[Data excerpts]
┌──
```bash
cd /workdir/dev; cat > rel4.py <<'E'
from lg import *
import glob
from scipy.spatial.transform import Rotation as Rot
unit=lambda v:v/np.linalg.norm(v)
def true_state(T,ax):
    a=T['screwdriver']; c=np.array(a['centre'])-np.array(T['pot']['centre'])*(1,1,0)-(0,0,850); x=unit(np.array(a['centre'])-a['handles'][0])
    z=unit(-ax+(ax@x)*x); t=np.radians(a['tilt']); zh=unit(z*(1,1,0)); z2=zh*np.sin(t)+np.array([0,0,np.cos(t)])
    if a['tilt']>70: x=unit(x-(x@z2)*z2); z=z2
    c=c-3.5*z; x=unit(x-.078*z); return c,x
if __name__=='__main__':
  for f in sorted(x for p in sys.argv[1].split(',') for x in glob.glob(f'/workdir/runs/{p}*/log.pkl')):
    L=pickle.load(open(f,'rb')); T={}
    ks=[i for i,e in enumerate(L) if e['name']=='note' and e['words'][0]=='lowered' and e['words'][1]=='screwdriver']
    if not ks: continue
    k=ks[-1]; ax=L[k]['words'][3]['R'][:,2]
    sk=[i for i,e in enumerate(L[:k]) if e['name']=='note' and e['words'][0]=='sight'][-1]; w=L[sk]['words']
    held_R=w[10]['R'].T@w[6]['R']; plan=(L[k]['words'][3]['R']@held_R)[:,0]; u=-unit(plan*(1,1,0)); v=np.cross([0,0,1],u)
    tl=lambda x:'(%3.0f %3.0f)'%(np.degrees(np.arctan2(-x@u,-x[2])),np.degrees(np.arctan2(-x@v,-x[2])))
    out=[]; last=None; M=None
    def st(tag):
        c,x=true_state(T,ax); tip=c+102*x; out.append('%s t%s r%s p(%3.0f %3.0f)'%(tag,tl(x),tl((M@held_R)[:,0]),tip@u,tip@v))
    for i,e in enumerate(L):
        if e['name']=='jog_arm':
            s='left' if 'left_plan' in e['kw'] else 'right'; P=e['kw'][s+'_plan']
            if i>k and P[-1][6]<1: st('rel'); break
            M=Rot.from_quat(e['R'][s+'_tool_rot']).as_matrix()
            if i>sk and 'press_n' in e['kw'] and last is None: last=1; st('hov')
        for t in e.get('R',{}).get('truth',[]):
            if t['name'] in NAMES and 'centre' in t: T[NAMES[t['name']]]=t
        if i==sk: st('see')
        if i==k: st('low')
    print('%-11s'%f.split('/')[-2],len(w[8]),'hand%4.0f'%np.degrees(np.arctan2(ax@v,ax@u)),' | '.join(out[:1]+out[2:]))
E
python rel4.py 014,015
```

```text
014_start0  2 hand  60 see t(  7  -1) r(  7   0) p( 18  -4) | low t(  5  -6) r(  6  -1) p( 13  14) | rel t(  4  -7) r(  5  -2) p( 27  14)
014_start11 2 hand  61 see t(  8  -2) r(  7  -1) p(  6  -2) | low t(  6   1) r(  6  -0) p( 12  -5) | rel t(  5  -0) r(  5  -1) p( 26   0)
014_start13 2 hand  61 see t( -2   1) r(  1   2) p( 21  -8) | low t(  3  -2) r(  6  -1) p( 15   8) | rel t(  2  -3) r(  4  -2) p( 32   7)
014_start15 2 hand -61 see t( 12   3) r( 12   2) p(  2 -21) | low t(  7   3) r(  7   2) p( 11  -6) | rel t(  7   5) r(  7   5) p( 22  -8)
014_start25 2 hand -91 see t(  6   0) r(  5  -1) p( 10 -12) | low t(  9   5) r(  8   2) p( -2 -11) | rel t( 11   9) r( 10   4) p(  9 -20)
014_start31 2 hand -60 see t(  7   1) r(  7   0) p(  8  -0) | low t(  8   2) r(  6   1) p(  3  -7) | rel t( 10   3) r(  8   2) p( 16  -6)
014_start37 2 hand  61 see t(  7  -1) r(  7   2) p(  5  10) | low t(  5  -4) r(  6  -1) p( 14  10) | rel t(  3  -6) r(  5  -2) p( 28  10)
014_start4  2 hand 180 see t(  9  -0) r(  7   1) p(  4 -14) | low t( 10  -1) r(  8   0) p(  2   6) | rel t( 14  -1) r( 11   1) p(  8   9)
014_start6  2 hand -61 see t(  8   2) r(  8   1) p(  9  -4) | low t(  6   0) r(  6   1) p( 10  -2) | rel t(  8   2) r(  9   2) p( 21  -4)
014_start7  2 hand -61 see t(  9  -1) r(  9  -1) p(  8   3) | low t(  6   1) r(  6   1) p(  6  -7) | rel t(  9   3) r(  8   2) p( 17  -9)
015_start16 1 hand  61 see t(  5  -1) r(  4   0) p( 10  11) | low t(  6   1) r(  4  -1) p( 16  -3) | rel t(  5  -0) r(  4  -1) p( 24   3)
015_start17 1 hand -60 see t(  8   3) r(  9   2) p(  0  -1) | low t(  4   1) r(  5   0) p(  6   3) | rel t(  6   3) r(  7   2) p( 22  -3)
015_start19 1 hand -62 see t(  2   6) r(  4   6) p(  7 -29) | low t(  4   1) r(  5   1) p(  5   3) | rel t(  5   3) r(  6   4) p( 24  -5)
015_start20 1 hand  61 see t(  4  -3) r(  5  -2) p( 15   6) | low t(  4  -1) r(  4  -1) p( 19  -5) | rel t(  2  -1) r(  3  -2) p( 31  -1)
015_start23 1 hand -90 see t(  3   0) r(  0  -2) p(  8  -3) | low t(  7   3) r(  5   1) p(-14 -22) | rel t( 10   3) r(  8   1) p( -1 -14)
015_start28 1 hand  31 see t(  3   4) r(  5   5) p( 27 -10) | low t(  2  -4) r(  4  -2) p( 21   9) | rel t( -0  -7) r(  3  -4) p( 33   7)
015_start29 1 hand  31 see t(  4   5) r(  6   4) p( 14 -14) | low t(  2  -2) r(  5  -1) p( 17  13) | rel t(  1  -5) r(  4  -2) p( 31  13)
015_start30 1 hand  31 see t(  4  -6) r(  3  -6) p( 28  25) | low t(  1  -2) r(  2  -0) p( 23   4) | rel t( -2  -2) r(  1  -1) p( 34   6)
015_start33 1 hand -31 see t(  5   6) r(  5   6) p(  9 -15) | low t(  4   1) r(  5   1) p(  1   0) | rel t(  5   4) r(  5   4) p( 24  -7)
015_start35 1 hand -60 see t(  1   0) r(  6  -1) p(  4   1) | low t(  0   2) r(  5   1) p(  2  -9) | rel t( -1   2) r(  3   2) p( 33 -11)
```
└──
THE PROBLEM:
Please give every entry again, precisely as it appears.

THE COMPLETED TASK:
```bash
cd /workdir/dev; cat > rel4.py <<'E'
from lg import *
import glob
from scipy.spatial.transform import Rotation as Rot
unit=lambda v:v/np.linalg.norm(v)
def true_state(T,ax):
    a=T['screwdriver']; c=np.array(a['centre'])-np.array(T['pot']['centre'])*(1,1,0)-(0,0,850); x=unit(np.array(a['centre'])-a['handles'][0])
    z=unit(-ax+(ax@x)*x); t=np.radians(a['tilt']); zh=unit(z*(1,1,0)); z2=zh*np.sin(t)+np.array([0,0,np.cos(t)])
    if a['tilt']>70: x=unit(x-(x@z2)*z2); z=z2
    c=c-3.5*z; x=unit(x-.078*z); return c,x
if __name__=='__main__':
  for f in sorted(x for p in sys.argv[1].split(',') for x in glob.glob(f'/workdir/runs/{p}*/log.pkl')):
    L=pickle.load(open(f,'rb')); T={}
    ks=[i for i,e in enumerate(L) if e['name']=='note' and e['words'][0]=='lowered' and e['words'][1]=='screwdriver']
    if not ks: continue
    k=ks[-1]; ax=L[k]['words'][3]['R'][:,2]
    sk=[i for i,e in enumerate(L[:k]) if e['name']=='note' and e['words'][0]=='sight'][-1]; w=L[sk]['words']
    held_R=w[10]['R'].T@w[6]['R']; plan=(L[k]['words'][3]['R']@held_R)[:,0]; u=-unit(plan*(1,1,0)); v=np.cross([0,0,1],u)
    tl=lambda x:'(%3.0f %3.0f)'%(np.degrees(np.arctan2(-x@u,-x[2])),np.degrees(np.arctan2(-x@v,-x[2])))
    out=[]; last=None; M=None
    def st(tag):
        c,x=true_state(T,ax); tip=c+102*x; out.append('%s t%s r%s p(%3.0f %3.0f)'%(tag,tl(x),tl((M@held_R)[:,0]),tip@u,tip@v))
    for i,e in enumerate(L):
        if e['name']=='jog_arm':
            s='left' if 'left_plan' in e['kw'] else 'right'; P=e['kw'][s+'_plan']
            if i>k and P[-1][6]<1: st('rel'); break
            M=Rot.from_quat(e['R'][s+'_tool_rot']).as_matrix()
            if i>sk and 'press_n' in e['kw'] and last is None: last=1; st('hov')
        for t in e.get('R',{}).get('truth',[]):
            if t['name'] in NAMES and 'centre' in t: T[NAMES[t['name']]]=t
        if i==sk: st('see')
        if i==k: st('low')
    print('%-11s'%f.split('/')[-2],len(w[8]),'hand%4.0f'%np.degrees(np.arctan2(ax@v,ax@u)),' | '.join(out[:1]+out[2:]))
E
python rel4.py 014,015
```

```text
014_start0  2 hand  60 see t(  7  -1) r(  7   0) p( 18  -4) | low t(  5  -6) r(  6  -1) p( 13  14) | rel t(  4  -7) r(  5  -2) p( 27  14)
014_start11 2 hand  61 see t(  8  -2) r(  7  -1) p(  6  -2) | low t(  6   1) r(  6  -0) p( 12  -5) | rel t(  5  -0) r(  5  -1) p( 26   0)
014_start13 2 hand  61 see t( -2   1) r(  1   2) p( 21  -8) | low t(  3  -2) r(  6  -1) p( 15   8) | rel t(  2  -3) r(  4  -2) p( 32   7)
014_start15 2 hand -61 see t( 12   3) r( 12   2) p(  2 -21) | low t(  7   3) r(  7   2) p( 11  -6) | rel t(  7   5) r(  7   5) p( 22  -8)
014_start25 2 hand -91 see t(  6   0) r(  5  -1) p( 10 -12) | low t(  9   5) r(  8   2) p( -2 -11) | rel t( 11   9) r( 10   4) p(  9 -20)
014_start31 2 hand -60 see t(  7   1) r(  7   0) p(  8  -0) | low t(  8   2) r(  6   1) p(  3  -7) | rel t( 10   3) r(  8   2) p( 16  -6)
014_start37 2 hand  61 see t(  7  -1) r(  7   2) p(  5  10) | low t(  5  -4) r(  6  -1) p( 14  10) | rel t(  3  -6) r(  5  -2) p( 28  10)
014_start4  2 hand 180 see t(  9  -0) r(  7   1) p(  4 -14) | low t( 10  -1) r(  8   0) p(  2   6) | rel t( 14  -1) r( 11   1) p(  8   9)
014_start6  2 hand -61 see t(  8   2) r(  8   1) p(  9  -4) | low t(  6   0) r(  6   1) p( 10  -2) | rel t(  8   2) r(  9   2) p( 21  -4)
014_start7  2 hand -61 see t(  9  -1) r(  9  -1) p(  8   3) | low t(  6   1) r(  6   1) p(  6  -7) | rel t(  9   3) r(  8   2) p( 17  -9)
015_start16 1 hand  61 see t(  5  -1) r(  4   0) p( 10  11) | low t(  6   1) r(  4  -1) p( 16  -3) | rel t(  5  -0) r(  4  -1) p( 24   3)
015_start17 1 hand -60 see t(  8   3) r(  9   2) p(  0  -1) | low t(  4   1) r(  5   0) p(  6   3) | rel t(  6   3) r(  7   2) p( 22  -3)
015_start19 1 hand -62 see t(  2   6) r(  4   6) p(  7 -29) | low t(  4   1) r(  5   1) p(  5   3) | rel t(  5   3) r(  6   4) p( 24  -5)
015_start20 1 hand  61 see t(  4  -3) r(  5  -2) p( 15   6) | low t(  4  -1) r(  4  -1) p( 19  -5) | rel t(  2  -1) r(  3  -2) p( 31  -1)
015_start23 1 hand -90 see t(  3   0) r(  0  -2) p(  8  -3) | low t(  7   3) r(  5   1) p(-14 -22) | rel t( 10   3) r(  8   1) p( -1 -14)
015_start28 1 hand  31 see t(  3   4) r(  5   5) p( 27 -10) | low t(  2  -4) r(  4  -2) p( 21   9) | rel t( -0  -7) r(  3  -4) p( 33   7)
015_start29 1 hand  31 see t(  4   5) r(  6   4) p( 14 -14) | low t(  2  -2) r(  5  -1) p( 17  13) | rel t(  1  -5) r(  4  -2) p( 31  13)
015_start30 1 hand  31 see t(  4  -6) r(  3  -6) p( 28  25) | low t(  1  -2) r(  2  -0) p( 23   4) | rel t( -2  -2) r(  1  -1) p( 34   6)
015_start33 1 hand -31 see t(  5   6) r(  5   6) p(  9 -15) | low t(  4   1) r(  5   1) p(  1   0) | rel t(  5   4) r(  5   4) p( 24  -7)
015_start35 1 hand -60 see t(  1   0) r(  6  -1) p(  4   1) | low t(  0   2) r(  5   1) p(  2  -9) | rel t( -1   2) r(  3   2) p( 33 -11)
```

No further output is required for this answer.